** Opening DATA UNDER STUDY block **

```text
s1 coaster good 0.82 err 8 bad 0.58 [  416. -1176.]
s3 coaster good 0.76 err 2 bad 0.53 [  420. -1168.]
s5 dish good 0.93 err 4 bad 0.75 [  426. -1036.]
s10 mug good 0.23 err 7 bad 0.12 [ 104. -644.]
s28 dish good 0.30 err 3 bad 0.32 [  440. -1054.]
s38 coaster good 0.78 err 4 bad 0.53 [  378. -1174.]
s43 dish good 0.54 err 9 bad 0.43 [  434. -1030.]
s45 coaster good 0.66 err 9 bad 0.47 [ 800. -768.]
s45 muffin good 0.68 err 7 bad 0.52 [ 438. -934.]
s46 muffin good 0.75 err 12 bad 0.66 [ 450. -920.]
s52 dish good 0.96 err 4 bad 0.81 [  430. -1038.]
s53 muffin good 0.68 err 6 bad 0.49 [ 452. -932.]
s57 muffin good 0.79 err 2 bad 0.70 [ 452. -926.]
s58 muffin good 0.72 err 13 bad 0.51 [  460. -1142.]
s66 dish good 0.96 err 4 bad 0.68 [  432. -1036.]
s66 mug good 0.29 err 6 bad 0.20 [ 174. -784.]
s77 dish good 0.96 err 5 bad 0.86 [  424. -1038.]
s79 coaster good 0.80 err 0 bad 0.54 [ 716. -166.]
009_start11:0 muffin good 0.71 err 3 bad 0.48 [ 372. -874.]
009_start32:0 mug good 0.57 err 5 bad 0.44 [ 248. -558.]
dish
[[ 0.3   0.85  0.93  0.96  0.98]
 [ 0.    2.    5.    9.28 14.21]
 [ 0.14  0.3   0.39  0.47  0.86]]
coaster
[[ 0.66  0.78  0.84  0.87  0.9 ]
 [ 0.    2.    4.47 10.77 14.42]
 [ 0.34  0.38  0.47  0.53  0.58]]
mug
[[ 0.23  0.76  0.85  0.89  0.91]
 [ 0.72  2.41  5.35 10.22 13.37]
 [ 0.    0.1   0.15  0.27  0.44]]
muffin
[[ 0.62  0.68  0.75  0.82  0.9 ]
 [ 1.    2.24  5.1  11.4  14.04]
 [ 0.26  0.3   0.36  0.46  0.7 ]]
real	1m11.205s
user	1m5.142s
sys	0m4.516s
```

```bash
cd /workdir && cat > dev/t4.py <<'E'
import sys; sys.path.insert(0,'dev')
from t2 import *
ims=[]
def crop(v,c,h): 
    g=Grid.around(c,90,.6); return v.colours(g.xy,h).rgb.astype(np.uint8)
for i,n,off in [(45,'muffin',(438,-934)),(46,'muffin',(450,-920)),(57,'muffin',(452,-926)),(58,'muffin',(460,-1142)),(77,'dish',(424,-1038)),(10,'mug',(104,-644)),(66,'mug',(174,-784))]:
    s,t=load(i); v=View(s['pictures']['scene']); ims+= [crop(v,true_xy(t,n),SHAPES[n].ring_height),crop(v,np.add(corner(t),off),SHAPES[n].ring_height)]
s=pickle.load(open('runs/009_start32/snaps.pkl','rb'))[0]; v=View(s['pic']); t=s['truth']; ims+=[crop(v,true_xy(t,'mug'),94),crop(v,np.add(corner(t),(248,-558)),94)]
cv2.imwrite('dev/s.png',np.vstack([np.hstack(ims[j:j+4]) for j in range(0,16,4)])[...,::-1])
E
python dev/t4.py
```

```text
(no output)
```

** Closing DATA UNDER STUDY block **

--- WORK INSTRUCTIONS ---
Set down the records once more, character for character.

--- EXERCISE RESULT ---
```text
s1 coaster good 0.82 err 8 bad 0.58 [  416. -1176.]
s3 coaster good 0.76 err 2 bad 0.53 [  420. -1168.]
s5 dish good 0.93 err 4 bad 0.75 [  426. -1036.]
s10 mug good 0.23 err 7 bad 0.12 [ 104. -644.]
s28 dish good 0.30 err 3 bad 0.32 [  440. -1054.]
s38 coaster good 0.78 err 4 bad 0.53 [  378. -1174.]
s43 dish good 0.54 err 9 bad 0.43 [  434. -1030.]
s45 coaster good 0.66 err 9 bad 0.47 [ 800. -768.]
s45 muffin good 0.68 err 7 bad 0.52 [ 438. -934.]
s46 muffin good 0.75 err 12 bad 0.66 [ 450. -920.]
s52 dish good 0.96 err 4 bad 0.81 [  430. -1038.]
s53 muffin good 0.68 err 6 bad 0.49 [ 452. -932.]
s57 muffin good 0.79 err 2 bad 0.70 [ 452. -926.]
s58 muffin good 0.72 err 13 bad 0.51 [  460. -1142.]
s66 dish good 0.96 err 4 bad 0.68 [  432. -1036.]
s66 mug good 0.29 err 6 bad 0.20 [ 174. -784.]
s77 dish good 0.96 err 5 bad 0.86 [  424. -1038.]
s79 coaster good 0.80 err 0 bad 0.54 [ 716. -166.]
009_start11:0 muffin good 0.71 err 3 bad 0.48 [ 372. -874.]
009_start32:0 mug good 0.57 err 5 bad 0.44 [ 248. -558.]
dish
[[ 0.3   0.85  0.93  0.96  0.98]
 [ 0.    2.    5.    9.28 14.21]
 [ 0.14  0.3   0.39  0.47  0.86]]
coaster
[[ 0.66  0.78  0.84  0.87  0.9 ]
 [ 0.    2.    4.47 10.77 14.42]
 [ 0.34  0.38  0.47  0.53  0.58]]
mug
[[ 0.23  0.76  0.85  0.89  0.91]
 [ 0.72  2.41  5.35 10.22 13.37]
 [ 0.    0.1   0.15  0.27  0.44]]
muffin
[[ 0.62  0.68  0.75  0.82  0.9 ]
 [ 1.    2.24  5.1  11.4  14.04]
 [ 0.26  0.3   0.36  0.46  0.7 ]]
real	1m11.205s
user	1m5.142s
sys	0m4.516s
```

```bash
cd /workdir && cat > dev/t4.py <<'E'
import sys; sys.path.insert(0,'dev')
from t2 import *
ims=[]
def crop(v,c,h): 
    g=Grid.around(c,90,.6); return v.colours(g.xy,h).rgb.astype(np.uint8)
for i,n,off in [(45,'muffin',(438,-934)),(46,'muffin',(450,-920)),(57,'muffin',(452,-926)),(58,'muffin',(460,-1142)),(77,'dish',(424,-1038)),(10,'mug',(104,-644)),(66,'mug',(174,-784))]:
    s,t=load(i); v=View(s['pictures']['scene']); ims+= [crop(v,true_xy(t,n),SHAPES[n].ring_height),crop(v,np.add(corner(t),off),SHAPES[n].ring_height)]
s=pickle.load(open('runs/009_start32/snaps.pkl','rb'))[0]; v=View(s['pic']); t=s['truth']; ims+=[crop(v,true_xy(t,'mug'),94),crop(v,np.add(corner(t),(248,-558)),94)]
cv2.imwrite('dev/s.png',np.vstack([np.hstack(ims[j:j+4]) for j in range(0,16,4)])[...,::-1])
E
python dev/t4.py
```

```text
(no output)
```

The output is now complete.